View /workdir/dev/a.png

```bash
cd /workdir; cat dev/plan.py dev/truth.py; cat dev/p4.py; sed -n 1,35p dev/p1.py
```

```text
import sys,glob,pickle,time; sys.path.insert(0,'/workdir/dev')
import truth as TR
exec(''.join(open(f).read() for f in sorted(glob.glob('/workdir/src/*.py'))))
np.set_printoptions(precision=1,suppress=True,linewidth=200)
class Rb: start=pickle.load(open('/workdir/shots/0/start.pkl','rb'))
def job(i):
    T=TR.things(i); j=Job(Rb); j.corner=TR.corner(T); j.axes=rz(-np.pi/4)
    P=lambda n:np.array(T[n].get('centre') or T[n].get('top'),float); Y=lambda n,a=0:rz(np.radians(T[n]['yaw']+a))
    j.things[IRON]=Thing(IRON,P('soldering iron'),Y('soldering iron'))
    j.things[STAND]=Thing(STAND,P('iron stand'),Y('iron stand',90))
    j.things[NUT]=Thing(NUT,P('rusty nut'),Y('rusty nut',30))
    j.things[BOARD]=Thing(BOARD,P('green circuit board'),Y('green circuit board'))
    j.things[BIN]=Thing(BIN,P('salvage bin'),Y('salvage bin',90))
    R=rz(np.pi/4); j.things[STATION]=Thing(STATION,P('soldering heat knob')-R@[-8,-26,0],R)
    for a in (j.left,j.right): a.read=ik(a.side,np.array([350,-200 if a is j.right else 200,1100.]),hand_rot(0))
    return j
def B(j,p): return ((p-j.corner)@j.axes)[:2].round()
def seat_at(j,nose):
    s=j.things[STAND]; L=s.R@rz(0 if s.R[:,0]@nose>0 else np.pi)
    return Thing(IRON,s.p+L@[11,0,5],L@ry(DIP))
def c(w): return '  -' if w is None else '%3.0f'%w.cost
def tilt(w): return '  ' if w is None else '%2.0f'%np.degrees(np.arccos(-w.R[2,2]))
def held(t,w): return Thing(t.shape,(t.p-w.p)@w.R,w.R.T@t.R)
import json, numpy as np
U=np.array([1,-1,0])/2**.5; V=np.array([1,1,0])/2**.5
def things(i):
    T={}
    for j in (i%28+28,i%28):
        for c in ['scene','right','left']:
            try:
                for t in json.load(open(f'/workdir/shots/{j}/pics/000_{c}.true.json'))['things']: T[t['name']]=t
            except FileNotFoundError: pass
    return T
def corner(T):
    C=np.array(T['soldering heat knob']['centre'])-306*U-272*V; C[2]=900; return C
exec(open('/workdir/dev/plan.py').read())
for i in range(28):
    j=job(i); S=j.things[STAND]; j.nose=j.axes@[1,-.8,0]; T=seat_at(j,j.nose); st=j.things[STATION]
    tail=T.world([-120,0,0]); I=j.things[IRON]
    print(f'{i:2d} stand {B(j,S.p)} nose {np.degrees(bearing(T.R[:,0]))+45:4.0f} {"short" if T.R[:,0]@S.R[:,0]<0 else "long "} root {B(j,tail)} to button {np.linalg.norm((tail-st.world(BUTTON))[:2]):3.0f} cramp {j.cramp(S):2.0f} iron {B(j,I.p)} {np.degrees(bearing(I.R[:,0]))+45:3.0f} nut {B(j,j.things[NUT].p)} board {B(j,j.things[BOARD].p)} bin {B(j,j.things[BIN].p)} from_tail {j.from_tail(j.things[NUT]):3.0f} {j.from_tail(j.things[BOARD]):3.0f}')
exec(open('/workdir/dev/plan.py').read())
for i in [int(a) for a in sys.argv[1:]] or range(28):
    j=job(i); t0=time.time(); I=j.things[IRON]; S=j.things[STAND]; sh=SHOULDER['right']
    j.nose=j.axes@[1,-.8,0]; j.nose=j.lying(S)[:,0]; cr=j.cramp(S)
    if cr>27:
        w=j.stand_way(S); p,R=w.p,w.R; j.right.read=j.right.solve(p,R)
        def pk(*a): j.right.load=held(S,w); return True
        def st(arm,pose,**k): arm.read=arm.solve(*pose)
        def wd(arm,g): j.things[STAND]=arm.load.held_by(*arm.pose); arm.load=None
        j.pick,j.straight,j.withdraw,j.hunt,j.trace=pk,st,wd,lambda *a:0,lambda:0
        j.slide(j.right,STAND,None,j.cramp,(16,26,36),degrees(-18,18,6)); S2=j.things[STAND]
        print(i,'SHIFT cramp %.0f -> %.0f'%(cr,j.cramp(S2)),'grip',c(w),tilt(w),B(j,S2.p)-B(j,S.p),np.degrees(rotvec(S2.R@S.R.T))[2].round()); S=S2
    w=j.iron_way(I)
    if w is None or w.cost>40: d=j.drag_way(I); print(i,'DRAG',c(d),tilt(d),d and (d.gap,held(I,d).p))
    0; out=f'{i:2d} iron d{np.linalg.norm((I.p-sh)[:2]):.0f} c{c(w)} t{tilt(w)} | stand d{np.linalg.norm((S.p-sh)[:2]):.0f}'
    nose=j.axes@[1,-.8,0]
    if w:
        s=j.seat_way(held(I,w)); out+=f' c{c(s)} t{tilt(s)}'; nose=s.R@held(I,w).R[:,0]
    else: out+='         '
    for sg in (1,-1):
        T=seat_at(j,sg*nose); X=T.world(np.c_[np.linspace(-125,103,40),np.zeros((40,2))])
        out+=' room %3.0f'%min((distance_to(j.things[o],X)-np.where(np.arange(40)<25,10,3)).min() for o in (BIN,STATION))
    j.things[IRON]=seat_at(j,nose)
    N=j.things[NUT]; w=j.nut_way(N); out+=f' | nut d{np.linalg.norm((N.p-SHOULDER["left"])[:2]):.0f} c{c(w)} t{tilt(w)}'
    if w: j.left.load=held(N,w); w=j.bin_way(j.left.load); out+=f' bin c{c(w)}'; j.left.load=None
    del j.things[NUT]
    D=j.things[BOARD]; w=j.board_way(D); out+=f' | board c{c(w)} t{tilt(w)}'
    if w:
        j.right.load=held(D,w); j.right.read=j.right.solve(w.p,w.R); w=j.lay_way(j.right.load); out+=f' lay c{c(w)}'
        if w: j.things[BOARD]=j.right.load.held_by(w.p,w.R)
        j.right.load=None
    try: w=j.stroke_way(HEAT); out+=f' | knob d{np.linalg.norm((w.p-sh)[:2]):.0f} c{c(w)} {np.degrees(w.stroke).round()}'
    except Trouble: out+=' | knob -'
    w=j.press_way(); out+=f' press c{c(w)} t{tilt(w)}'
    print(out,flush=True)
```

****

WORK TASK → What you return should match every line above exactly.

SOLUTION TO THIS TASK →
View /workdir/dev/a.png

```bash
cd /workdir; cat dev/plan.py dev/truth.py; cat dev/p4.py; sed -n 1,35p dev/p1.py
```

```text
import sys,glob,pickle,time; sys.path.insert(0,'/workdir/dev')
import truth as TR
exec(''.join(open(f).read() for f in sorted(glob.glob('/workdir/src/*.py'))))
np.set_printoptions(precision=1,suppress=True,linewidth=200)
class Rb: start=pickle.load(open('/workdir/shots/0/start.pkl','rb'))
def job(i):
    T=TR.things(i); j=Job(Rb); j.corner=TR.corner(T); j.axes=rz(-np.pi/4)
    P=lambda n:np.array(T[n].get('centre') or T[n].get('top'),float); Y=lambda n,a=0:rz(np.radians(T[n]['yaw']+a))
    j.things[IRON]=Thing(IRON,P('soldering iron'),Y('soldering iron'))
    j.things[STAND]=Thing(STAND,P('iron stand'),Y('iron stand',90))
    j.things[NUT]=Thing(NUT,P('rusty nut'),Y('rusty nut',30))
    j.things[BOARD]=Thing(BOARD,P('green circuit board'),Y('green circuit board'))
    j.things[BIN]=Thing(BIN,P('salvage bin'),Y('salvage bin',90))
    R=rz(np.pi/4); j.things[STATION]=Thing(STATION,P('soldering heat knob')-R@[-8,-26,0],R)
    for a in (j.left,j.right): a.read=ik(a.side,np.array([350,-200 if a is j.right else 200,1100.]),hand_rot(0))
    return j
def B(j,p): return ((p-j.corner)@j.axes)[:2].round()
def seat_at(j,nose):
    s=j.things[STAND]; L=s.R@rz(0 if s.R[:,0]@nose>0 else np.pi)
    return Thing(IRON,s.p+L@[11,0,5],L@ry(DIP))
def c(w): return '  -' if w is None else '%3.0f'%w.cost
def tilt(w): return '  ' if w is None else '%2.0f'%np.degrees(np.arccos(-w.R[2,2]))
def held(t,w): return Thing(t.shape,(t.p-w.p)@w.R,w.R.T@t.R)
import json, numpy as np
U=np.array([1,-1,0])/2**.5; V=np.array([1,1,0])/2**.5
def things(i):
    T={}
    for j in (i%28+28,i%28):
        for c in ['scene','right','left']:
            try:
                for t in json.load(open(f'/workdir/shots/{j}/pics/000_{c}.true.json'))['things']: T[t['name']]=t
            except FileNotFoundError: pass
    return T
def corner(T):
    C=np.array(T['soldering heat knob']['centre'])-306*U-272*V; C[2]=900; return C
exec(open('/workdir/dev/plan.py').read())
for i in range(28):
    j=job(i); S=j.things[STAND]; j.nose=j.axes@[1,-.8,0]; T=seat_at(j,j.nose); st=j.things[STATION]
    tail=T.world([-120,0,0]); I=j.things[IRON]
    print(f'{i:2d} stand {B(j,S.p)} nose {np.degrees(bearing(T.R[:,0]))+45:4.0f} {"short" if T.R[:,0]@S.R[:,0]<0 else "long "} root {B(j,tail)} to button {np.linalg.norm((tail-st.world(BUTTON))[:2]):3.0f} cramp {j.cramp(S):2.0f} iron {B(j,I.p)} {np.degrees(bearing(I.R[:,0]))+45:3.0f} nut {B(j,j.things[NUT].p)} board {B(j,j.things[BOARD].p)} bin {B(j,j.things[BIN].p)} from_tail {j.from_tail(j.things[NUT]):3.0f} {j.from_tail(j.things[BOARD]):3.0f}')
exec(open('/workdir/dev/plan.py').read())
for i in [int(a) for a in sys.argv[1:]] or range(28):
    j=job(i); t0=time.time(); I=j.things[IRON]; S=j.things[STAND]; sh=SHOULDER['right']
    j.nose=j.axes@[1,-.8,0]; j.nose=j.lying(S)[:,0]; cr=j.cramp(S)
    if cr>27:
        w=j.stand_way(S); p,R=w.p,w.R; j.right.read=j.right.solve(p,R)
        def pk(*a): j.right.load=held(S,w); return True
        def st(arm,pose,**k): arm.read=arm.solve(*pose)
        def wd(arm,g): j.things[STAND]=arm.load.held_by(*arm.pose); arm.load=None
        j.pick,j.straight,j.withdraw,j.hunt,j.trace=pk,st,wd,lambda *a:0,lambda:0
        j.slide(j.right,STAND,None,j.cramp,(16,26,36),degrees(-18,18,6)); S2=j.things[STAND]
        print(i,'SHIFT cramp %.0f -> %.0f'%(cr,j.cramp(S2)),'grip',c(w),tilt(w),B(j,S2.p)-B(j,S.p),np.degrees(rotvec(S2.R@S.R.T))[2].round()); S=S2
    w=j.iron_way(I)
    if w is None or w.cost>40: d=j.drag_way(I); print(i,'DRAG',c(d),tilt(d),d and (d.gap,held(I,d).p))
    0; out=f'{i:2d} iron d{np.linalg.norm((I.p-sh)[:2]):.0f} c{c(w)} t{tilt(w)} | stand d{np.linalg.norm((S.p-sh)[:2]):.0f}'
    nose=j.axes@[1,-.8,0]
    if w:
        s=j.seat_way(held(I,w)); out+=f' c{c(s)} t{tilt(s)}'; nose=s.R@held(I,w).R[:,0]
    else: out+='         '
    for sg in (1,-1):
        T=seat_at(j,sg*nose); X=T.world(np.c_[np.linspace(-125,103,40),np.zeros((40,2))])
        out+=' room %3.0f'%min((distance_to(j.things[o],X)-np.where(np.arange(40)<25,10,3)).min() for o in (BIN,STATION))
    j.things[IRON]=seat_at(j,nose)
    N=j.things[NUT]; w=j.nut_way(N); out+=f' | nut d{np.linalg.norm((N.p-SHOULDER["left"])[:2]):.0f} c{c(w)} t{tilt(w)}'
    if w: j.left.load=held(N,w); w=j.bin_way(j.left.load); out+=f' bin c{c(w)}'; j.left.load=None
    del j.things[NUT]
    D=j.things[BOARD]; w=j.board_way(D); out+=f' | board c{c(w)} t{tilt(w)}'
    if w:
        j.right.load=held(D,w); j.right.read=j.right.solve(w.p,w.R); w=j.lay_way(j.right.load); out+=f' lay c{c(w)}'
        if w: j.things[BOARD]=j.right.load.held_by(w.p,w.R)
        j.right.load=None
    try: w=j.stroke_way(HEAT); out+=f' | knob d{np.linalg.norm((w.p-sh)[:2]):.0f} c{c(w)} {np.degrees(w.stroke).round()}'
    except Trouble: out+=' | knob -'
    w=j.press_way(); out+=f' press c{c(w)} t{tilt(w)}'
    print(out,flush=True)
```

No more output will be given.